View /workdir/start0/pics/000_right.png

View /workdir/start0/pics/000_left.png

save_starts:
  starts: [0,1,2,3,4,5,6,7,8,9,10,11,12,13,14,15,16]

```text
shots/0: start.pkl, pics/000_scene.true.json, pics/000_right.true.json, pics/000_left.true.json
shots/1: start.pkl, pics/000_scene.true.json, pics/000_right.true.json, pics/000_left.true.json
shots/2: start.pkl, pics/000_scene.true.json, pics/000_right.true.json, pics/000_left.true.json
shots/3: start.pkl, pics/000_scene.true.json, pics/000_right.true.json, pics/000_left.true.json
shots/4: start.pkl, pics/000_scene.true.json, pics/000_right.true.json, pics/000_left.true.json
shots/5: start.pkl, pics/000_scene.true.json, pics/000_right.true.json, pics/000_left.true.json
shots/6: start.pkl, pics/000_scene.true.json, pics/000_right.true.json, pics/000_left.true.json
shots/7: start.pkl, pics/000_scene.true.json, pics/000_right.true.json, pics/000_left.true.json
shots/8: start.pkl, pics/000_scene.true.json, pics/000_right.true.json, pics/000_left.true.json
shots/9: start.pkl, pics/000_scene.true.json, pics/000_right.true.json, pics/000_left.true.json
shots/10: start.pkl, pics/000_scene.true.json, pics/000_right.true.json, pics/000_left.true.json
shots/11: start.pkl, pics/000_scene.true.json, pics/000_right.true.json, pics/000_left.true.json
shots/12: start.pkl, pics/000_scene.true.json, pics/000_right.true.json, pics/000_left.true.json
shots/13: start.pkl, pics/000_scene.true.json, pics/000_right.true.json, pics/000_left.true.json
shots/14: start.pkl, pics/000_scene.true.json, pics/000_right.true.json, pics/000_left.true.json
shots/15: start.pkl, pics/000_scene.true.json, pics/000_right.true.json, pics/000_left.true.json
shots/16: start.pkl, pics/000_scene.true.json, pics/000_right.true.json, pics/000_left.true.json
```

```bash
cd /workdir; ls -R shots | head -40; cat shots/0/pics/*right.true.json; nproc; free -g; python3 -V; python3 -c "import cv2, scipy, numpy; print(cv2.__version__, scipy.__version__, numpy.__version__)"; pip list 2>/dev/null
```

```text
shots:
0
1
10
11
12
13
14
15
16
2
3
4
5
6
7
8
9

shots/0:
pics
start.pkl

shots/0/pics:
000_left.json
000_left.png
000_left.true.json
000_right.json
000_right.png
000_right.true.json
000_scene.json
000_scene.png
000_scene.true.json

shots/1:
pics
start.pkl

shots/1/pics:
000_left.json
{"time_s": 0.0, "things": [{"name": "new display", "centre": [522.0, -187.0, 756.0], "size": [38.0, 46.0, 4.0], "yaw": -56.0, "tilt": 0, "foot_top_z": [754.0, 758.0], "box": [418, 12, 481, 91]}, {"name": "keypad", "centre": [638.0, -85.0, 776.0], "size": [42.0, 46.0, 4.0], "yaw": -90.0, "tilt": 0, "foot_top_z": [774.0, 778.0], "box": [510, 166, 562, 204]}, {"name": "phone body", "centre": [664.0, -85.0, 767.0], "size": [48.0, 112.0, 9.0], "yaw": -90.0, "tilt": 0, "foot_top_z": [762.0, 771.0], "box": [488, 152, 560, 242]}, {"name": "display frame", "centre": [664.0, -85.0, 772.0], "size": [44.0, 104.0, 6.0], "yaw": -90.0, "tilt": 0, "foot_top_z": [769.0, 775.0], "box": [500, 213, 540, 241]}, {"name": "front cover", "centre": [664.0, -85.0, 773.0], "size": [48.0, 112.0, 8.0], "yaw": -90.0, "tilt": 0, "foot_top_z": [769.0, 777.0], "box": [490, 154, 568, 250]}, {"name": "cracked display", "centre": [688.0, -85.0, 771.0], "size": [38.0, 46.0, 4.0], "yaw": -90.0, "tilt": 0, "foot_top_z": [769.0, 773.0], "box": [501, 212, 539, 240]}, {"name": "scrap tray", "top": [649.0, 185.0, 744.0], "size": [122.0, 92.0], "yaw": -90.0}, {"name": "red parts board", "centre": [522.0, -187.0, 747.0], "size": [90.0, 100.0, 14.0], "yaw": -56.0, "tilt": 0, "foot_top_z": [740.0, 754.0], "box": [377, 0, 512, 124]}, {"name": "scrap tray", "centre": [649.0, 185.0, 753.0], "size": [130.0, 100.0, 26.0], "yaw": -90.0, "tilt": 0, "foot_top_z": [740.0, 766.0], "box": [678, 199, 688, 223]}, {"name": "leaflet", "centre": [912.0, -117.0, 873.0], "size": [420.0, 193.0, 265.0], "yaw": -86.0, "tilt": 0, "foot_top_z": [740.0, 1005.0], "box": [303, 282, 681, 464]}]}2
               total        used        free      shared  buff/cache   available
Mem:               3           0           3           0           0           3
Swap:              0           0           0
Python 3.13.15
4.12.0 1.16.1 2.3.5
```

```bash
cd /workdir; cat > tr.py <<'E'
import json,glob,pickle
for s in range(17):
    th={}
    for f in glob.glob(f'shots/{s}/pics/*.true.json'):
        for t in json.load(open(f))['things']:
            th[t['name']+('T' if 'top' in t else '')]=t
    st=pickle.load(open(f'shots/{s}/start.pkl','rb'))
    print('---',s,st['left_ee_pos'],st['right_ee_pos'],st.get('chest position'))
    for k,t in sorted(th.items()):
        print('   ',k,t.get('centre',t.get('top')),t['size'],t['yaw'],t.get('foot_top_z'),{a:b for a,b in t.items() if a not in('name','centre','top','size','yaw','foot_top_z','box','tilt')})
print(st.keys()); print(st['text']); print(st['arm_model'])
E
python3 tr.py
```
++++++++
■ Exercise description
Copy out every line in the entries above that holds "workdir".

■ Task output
View /workdir/start0/pics/000_right.png
View /workdir/start0/pics/000_left.png
cd /workdir; ls -R shots | head -40; cat shots/0/pics/*right.true.json; nproc; free -g; python3 -V; python3 -c "import cv2, scipy, numpy; print(cv2.__version__, scipy.__version__, numpy.__version__)"; pip list 2>/dev/null
cd /workdir; cat > tr.py <<'E'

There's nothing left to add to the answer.